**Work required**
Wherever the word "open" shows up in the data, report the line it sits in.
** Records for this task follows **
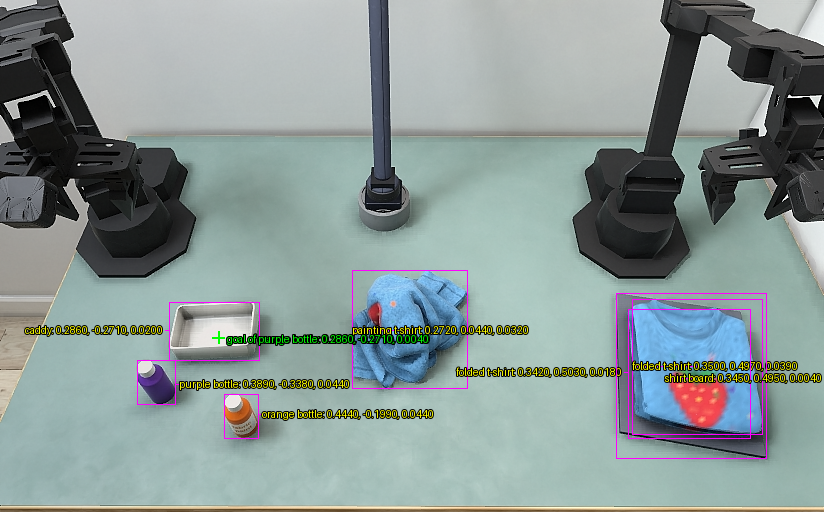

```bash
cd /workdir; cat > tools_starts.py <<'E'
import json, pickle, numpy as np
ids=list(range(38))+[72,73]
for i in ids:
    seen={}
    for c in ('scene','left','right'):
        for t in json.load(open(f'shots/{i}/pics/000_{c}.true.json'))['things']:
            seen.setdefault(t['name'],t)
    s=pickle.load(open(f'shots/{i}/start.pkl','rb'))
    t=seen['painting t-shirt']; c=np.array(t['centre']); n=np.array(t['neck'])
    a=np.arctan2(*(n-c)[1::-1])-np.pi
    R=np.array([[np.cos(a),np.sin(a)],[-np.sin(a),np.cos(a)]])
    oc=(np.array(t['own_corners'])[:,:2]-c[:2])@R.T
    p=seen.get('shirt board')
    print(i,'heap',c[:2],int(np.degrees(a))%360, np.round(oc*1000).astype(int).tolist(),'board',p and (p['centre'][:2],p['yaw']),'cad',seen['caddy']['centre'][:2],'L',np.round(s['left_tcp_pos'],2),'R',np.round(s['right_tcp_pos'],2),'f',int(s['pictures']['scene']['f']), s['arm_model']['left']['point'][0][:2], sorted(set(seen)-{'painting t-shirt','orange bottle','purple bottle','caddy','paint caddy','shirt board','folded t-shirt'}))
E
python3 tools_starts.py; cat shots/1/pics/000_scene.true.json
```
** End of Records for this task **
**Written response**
        for t in json.load(open(f'shots/{i}/pics/000_{c}.true.json'))['things']:
    s=pickle.load(open(f'shots/{i}/start.pkl','rb'))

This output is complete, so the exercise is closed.